Отец вытирает руки коричневым вафельным полотенцем, возвращает его на крючок и снова впивается в лицо Евы взглядом. Что он хочет там рассмотреть? Узоров на ней нет!

— Уже можно накрыть на стол. Но вы, наверное, устали на службе? Присаживайтесь, мы все сами сделаем.

— А ты не устала? — отчего-то возмущаюсь я.

— Я в норме.

— Не в норме! Она работает на двух работах, чтобы содержать себя и бабушку. А вдобавок еще и учится, — оборачиваюсь к отцу. Мне важно, чтобы он понимал, какая Ева на самом деле, ведь я не собираюсь от нее отказываться.

— Кит! Все не так плохо, как кажется на первый взгляд. — Ева смущенно улыбается и взглядом приказывает мне заткнуться. — На самом деле я даже люблю свою работу. По большей части…

— Значит, ты живешь с бабушкой, а родители…

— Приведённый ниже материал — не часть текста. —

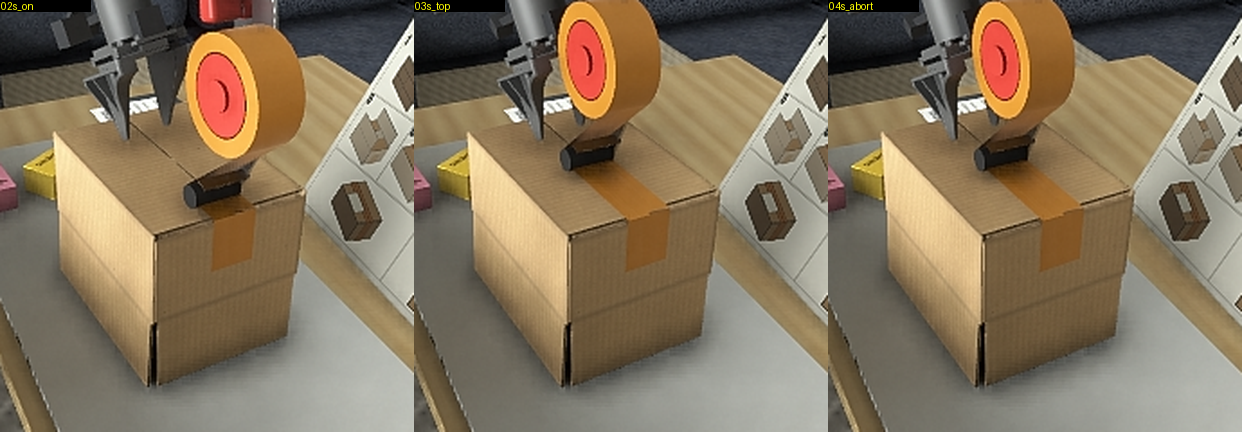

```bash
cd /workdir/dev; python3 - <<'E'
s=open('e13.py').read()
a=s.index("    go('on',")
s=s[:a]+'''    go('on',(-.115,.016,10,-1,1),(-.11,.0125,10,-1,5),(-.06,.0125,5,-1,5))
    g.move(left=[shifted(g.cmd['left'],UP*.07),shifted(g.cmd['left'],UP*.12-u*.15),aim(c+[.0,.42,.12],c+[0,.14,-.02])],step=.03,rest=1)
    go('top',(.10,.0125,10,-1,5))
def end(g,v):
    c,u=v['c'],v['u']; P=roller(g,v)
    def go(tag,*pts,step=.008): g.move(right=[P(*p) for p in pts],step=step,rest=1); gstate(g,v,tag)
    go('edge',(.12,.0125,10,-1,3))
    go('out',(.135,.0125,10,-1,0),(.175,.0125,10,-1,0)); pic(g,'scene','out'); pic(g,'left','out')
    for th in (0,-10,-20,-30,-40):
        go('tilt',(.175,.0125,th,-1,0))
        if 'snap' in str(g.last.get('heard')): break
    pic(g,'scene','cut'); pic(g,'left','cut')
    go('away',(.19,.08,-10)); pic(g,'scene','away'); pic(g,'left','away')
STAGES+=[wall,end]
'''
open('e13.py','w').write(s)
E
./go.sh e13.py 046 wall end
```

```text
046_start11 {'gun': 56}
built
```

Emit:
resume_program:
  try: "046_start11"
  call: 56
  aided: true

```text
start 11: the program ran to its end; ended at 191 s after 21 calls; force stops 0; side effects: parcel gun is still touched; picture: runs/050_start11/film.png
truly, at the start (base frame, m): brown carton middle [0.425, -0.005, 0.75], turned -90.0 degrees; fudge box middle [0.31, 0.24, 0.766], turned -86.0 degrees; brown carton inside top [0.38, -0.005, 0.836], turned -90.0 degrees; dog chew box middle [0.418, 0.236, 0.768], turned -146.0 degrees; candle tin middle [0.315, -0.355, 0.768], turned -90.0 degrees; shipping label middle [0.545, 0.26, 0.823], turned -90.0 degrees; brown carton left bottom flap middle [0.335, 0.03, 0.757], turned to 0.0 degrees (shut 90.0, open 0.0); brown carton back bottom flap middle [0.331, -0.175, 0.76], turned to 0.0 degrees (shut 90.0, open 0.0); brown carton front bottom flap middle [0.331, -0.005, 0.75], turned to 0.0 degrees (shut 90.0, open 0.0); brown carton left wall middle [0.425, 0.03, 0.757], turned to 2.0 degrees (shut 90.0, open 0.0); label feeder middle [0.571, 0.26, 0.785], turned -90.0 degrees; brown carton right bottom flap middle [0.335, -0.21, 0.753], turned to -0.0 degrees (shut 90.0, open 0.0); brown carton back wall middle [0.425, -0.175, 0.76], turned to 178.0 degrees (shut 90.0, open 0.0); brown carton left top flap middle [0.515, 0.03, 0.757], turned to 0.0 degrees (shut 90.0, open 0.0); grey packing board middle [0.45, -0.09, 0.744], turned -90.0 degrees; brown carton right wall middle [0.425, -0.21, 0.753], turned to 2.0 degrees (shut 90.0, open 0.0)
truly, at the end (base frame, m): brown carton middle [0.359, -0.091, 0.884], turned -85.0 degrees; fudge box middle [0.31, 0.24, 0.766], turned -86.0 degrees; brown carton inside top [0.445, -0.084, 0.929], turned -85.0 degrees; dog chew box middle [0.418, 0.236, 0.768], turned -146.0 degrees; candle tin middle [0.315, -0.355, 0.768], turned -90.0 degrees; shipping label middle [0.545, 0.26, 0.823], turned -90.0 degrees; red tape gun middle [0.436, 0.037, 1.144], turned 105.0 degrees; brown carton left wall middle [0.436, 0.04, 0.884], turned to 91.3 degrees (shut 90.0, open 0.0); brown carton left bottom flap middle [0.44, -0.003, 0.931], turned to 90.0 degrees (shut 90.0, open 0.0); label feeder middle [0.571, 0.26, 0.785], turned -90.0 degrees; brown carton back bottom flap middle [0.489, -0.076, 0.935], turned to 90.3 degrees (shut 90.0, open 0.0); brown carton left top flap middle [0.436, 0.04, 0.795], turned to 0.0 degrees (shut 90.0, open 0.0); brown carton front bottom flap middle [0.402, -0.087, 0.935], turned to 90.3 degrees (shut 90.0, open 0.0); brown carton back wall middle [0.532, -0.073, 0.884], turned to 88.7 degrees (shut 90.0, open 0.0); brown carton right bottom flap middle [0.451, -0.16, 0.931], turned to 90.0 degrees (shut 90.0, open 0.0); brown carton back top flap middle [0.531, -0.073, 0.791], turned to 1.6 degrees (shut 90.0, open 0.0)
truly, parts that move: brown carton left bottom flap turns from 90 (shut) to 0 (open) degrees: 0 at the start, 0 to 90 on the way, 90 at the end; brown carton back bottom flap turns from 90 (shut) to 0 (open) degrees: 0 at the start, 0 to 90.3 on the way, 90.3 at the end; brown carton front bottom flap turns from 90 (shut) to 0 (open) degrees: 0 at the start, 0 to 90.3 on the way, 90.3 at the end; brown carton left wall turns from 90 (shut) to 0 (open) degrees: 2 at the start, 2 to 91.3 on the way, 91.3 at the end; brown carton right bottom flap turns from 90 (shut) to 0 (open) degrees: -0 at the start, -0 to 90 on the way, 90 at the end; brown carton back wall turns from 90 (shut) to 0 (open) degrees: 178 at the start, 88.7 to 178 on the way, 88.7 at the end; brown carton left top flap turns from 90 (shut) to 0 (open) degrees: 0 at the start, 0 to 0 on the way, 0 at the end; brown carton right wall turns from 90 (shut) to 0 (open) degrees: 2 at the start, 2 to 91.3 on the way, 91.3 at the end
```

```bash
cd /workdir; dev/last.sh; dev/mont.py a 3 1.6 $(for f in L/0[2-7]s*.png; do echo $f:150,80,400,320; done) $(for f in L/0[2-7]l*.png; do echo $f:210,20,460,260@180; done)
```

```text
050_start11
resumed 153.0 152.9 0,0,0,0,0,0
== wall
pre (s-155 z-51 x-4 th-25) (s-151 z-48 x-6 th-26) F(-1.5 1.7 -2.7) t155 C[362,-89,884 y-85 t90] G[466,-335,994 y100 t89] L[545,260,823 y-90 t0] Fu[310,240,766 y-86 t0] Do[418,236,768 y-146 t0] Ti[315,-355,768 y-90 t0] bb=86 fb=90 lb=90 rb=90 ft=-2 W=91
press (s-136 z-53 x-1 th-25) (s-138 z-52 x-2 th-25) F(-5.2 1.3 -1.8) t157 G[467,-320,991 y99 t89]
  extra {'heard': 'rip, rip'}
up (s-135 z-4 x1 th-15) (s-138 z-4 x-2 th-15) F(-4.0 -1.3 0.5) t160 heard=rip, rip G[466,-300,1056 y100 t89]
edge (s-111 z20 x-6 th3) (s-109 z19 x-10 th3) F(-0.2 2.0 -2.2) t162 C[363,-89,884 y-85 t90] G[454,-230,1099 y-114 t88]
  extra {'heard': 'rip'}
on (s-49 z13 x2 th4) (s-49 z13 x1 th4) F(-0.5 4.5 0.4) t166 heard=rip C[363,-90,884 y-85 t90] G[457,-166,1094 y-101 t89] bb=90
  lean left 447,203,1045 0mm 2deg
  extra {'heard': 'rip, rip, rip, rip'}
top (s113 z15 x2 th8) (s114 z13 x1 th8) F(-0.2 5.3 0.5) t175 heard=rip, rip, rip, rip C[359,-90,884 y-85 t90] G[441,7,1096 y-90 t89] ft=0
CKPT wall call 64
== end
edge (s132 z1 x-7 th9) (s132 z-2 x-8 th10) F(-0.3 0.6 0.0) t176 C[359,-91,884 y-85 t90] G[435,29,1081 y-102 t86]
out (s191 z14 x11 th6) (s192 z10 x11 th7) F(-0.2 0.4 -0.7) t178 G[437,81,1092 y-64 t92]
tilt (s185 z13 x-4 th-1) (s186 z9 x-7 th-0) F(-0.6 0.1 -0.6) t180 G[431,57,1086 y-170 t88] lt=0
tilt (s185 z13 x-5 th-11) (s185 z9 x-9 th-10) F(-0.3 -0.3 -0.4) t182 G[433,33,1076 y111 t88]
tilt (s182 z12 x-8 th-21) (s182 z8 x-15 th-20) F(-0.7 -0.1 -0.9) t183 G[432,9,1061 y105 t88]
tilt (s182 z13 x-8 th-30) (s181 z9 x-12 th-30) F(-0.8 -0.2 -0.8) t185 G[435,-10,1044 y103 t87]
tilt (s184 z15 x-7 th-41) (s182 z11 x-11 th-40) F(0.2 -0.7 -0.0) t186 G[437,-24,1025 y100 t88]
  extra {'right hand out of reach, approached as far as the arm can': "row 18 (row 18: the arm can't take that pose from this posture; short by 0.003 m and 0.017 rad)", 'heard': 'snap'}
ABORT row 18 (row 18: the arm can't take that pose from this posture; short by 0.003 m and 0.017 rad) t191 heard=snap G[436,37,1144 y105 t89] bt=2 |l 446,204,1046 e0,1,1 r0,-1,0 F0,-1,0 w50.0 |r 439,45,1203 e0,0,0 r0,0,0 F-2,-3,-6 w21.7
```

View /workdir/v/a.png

— Отца я никогда не знала. А мать умерла, когда мне было шесть. Меня воспитывала бабуля.

— Которая сейчас попала в больницу?

Отец открывает ящик и достает приборы.

— Да… У нее сахарный диабет.

Удивительно, но наш совместный обед проходит неожиданно приятно. В самом конце отец даже хвалит стряпню Евы, и она лепечет что-то невнятное, смутившись почти до слез. А мне так странно видеть ее смущение. Со мной-то она ведет себя совершенно иначе. К тому же я понимаю, что за какой-то час отец выведал у Евы едва ли не больше информации, чем я — за все проведенное с ней время. Как-то так ненавязчиво и между делом… Умеючи.